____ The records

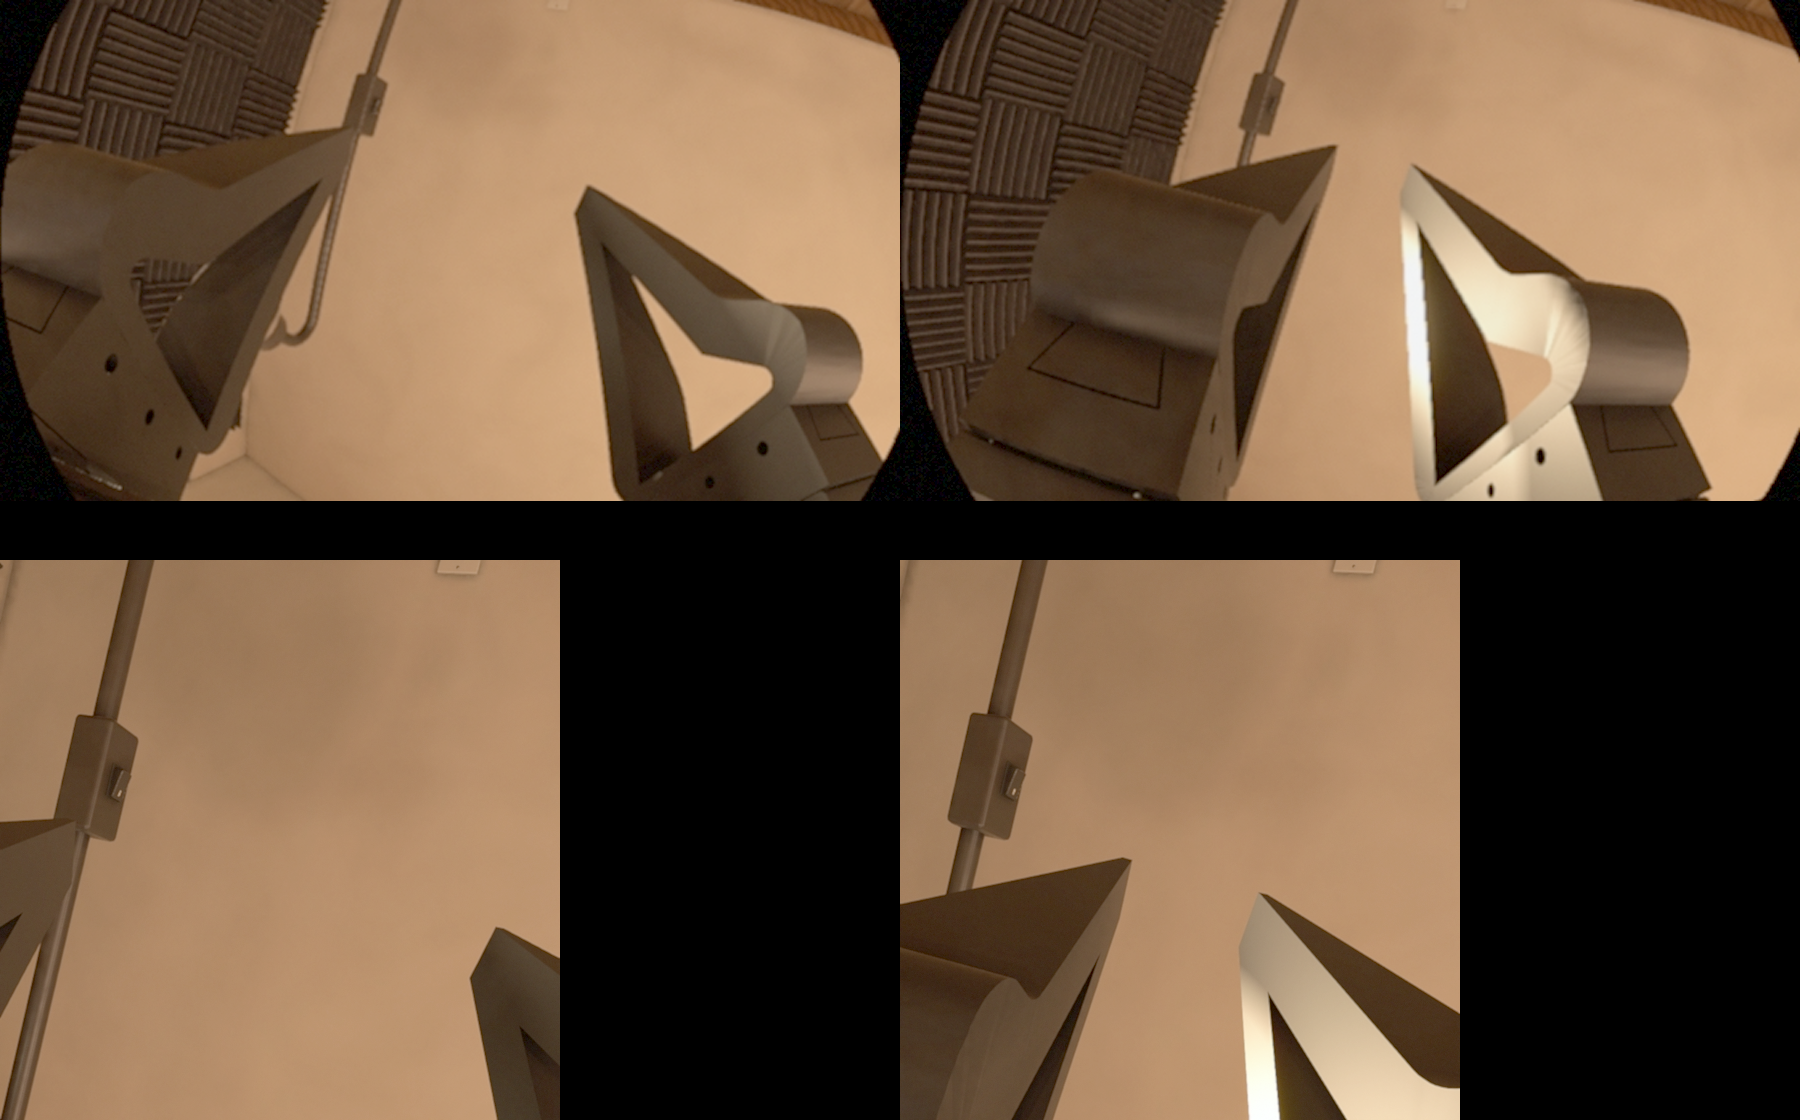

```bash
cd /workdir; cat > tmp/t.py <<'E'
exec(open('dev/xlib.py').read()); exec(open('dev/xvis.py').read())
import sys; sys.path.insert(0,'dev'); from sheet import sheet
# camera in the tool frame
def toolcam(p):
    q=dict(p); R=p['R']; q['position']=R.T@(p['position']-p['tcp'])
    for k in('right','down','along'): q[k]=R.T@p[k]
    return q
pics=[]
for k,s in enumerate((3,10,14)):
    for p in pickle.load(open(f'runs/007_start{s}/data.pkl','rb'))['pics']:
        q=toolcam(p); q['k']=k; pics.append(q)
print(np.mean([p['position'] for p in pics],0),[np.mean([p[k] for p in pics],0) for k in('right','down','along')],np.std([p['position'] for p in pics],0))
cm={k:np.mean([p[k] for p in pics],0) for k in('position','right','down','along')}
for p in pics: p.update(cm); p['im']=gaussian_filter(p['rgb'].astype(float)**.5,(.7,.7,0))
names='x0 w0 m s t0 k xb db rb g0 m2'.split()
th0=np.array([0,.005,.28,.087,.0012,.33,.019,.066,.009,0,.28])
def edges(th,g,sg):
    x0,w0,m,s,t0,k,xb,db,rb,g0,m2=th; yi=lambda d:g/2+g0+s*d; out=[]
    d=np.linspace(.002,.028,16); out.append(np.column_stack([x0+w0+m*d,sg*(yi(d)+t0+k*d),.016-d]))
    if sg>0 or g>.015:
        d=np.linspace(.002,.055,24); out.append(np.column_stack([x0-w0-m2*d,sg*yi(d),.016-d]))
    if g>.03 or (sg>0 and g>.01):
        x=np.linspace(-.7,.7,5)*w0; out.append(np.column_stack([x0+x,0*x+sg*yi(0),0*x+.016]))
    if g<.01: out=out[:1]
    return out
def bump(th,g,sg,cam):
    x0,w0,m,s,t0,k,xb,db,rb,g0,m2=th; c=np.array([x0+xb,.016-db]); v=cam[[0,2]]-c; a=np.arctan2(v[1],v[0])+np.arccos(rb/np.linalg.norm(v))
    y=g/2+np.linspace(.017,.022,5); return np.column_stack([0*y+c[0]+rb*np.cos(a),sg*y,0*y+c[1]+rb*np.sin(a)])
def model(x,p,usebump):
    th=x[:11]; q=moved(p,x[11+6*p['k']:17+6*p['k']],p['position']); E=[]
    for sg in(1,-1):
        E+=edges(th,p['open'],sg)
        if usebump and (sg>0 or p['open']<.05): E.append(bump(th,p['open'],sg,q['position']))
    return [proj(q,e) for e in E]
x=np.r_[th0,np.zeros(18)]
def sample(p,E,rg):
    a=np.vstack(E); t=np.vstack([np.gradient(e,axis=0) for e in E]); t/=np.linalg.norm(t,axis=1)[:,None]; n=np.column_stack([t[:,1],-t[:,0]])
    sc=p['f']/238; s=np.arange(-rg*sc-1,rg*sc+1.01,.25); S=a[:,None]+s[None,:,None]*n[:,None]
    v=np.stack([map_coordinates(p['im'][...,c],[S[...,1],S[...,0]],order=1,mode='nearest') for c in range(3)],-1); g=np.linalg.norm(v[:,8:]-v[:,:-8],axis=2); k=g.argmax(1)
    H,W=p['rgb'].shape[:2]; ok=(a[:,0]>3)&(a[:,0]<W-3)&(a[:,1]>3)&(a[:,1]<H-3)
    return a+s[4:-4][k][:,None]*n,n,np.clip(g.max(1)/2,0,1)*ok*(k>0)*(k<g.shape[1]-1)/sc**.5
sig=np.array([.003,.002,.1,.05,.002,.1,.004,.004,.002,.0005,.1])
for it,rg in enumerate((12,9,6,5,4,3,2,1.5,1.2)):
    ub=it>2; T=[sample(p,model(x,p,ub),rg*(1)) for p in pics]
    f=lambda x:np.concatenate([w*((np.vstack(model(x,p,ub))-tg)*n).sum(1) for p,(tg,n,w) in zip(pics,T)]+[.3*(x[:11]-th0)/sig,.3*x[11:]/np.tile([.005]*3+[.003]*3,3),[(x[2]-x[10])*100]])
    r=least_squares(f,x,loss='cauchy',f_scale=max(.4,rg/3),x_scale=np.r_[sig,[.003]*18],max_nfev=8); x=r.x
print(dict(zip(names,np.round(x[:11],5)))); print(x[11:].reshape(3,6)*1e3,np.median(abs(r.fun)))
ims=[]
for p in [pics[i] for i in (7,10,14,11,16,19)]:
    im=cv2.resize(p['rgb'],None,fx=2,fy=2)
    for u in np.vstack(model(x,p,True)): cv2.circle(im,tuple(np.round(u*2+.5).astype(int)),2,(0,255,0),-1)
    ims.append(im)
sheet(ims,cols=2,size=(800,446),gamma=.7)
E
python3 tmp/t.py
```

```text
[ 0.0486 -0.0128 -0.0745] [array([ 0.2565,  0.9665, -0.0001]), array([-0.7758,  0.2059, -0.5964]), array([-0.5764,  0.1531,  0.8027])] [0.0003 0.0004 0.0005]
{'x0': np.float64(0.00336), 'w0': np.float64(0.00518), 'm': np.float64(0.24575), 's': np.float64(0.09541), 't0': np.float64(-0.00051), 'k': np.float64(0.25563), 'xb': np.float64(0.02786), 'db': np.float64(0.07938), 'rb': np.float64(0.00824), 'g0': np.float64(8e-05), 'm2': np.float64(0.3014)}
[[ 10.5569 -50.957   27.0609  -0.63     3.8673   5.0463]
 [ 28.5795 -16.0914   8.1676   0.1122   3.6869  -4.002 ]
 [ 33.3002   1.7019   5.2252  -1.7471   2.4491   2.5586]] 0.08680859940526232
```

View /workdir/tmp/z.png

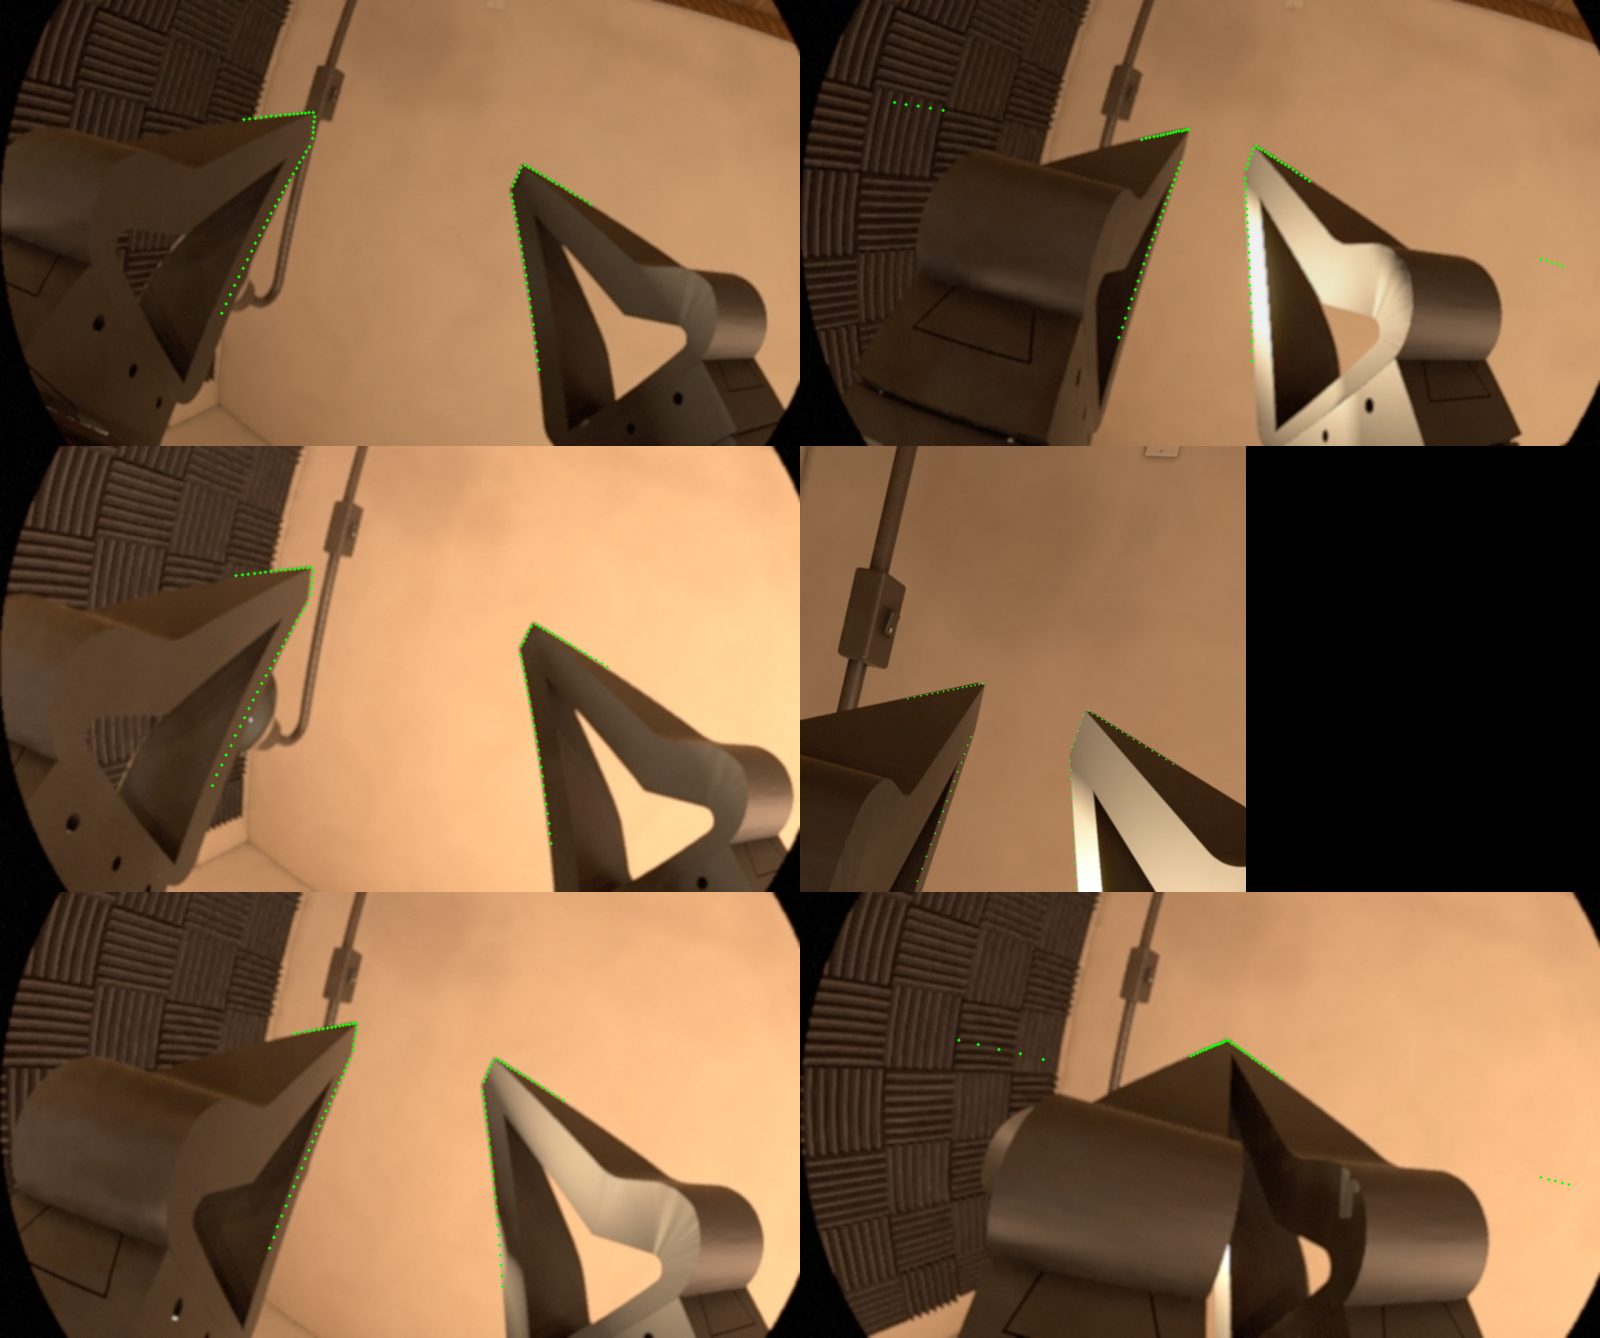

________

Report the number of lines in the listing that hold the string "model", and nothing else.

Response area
4